Huit cents mètres carrés sur 11 mètres de haut, autant dire l’étendue idéale pour un travail monumental. Et pourtant, ce sont de toutes petites sculptures que nous avons découvertes ! Lionel Estève s’explique : « Je pensais profiter de quelques mois de désœuvrement pour vagabonder, une sorte de pèlerinage de Kinshasa à Los Angeles, New York puis Rome, quand Laurent Jacob m’a proposé d’exposer en septembre. » Cette itinérance imposa à l’artiste de travailler sans atelier et sans organisation, et ainsi construire avec des matériaux improvisés un travail aisément transportable. « De toutes petites choses dans un si grand espace, comme un jeu d’équilibre sur du vide. » C’est un peu un retour aux sources pour l’artiste qui s’est plu à retrouver ses premières amours : les minuscules sculptures.

L’imprévu 

Pour réaliser cette nouvelle installation, Lionel Estève a donc glané de ville en ville, aussi bien des idées que des formes et des matériaux.

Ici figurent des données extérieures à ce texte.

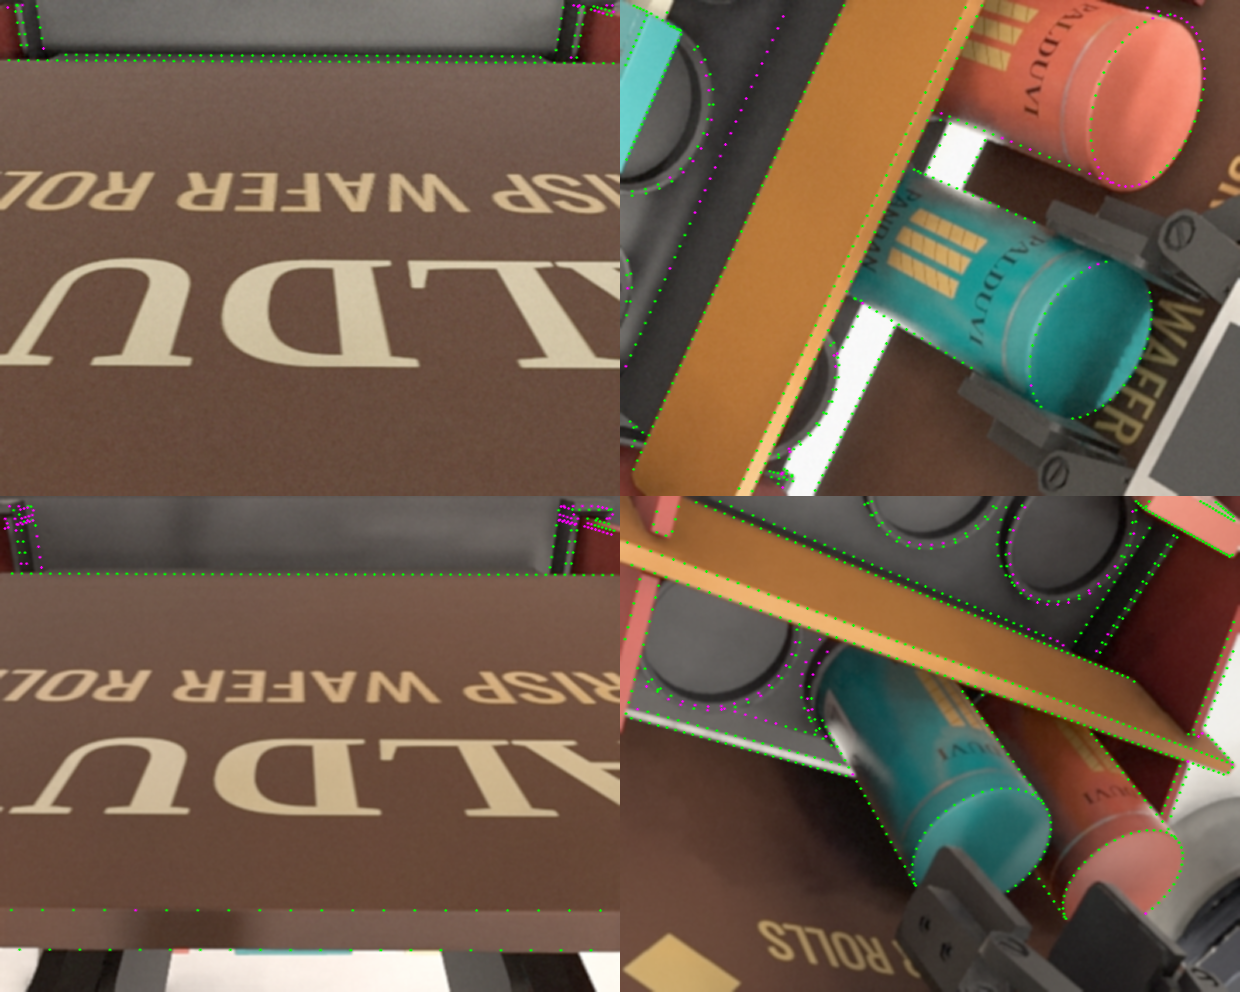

Ces trouvailles, il les appelle des bricoles et pour l’exposition, il les a rebaptisées ses poussières urbaines, d’où le titre de l’expo Poussières urbaines & Sculptures plates. De Kinshasa à Rome en passant par New York, Lionel s’est confronté au vide, à la solitude, au rien, au pessimisme mais aussi à la beauté et surtout à l’imprévu de celle-ci. Particulièrement, c’est à Rome que l’imprévu survint quand il décida de créer aussi des figures humaines. Car jamais il n’aurait imaginé pouvoir en représenter.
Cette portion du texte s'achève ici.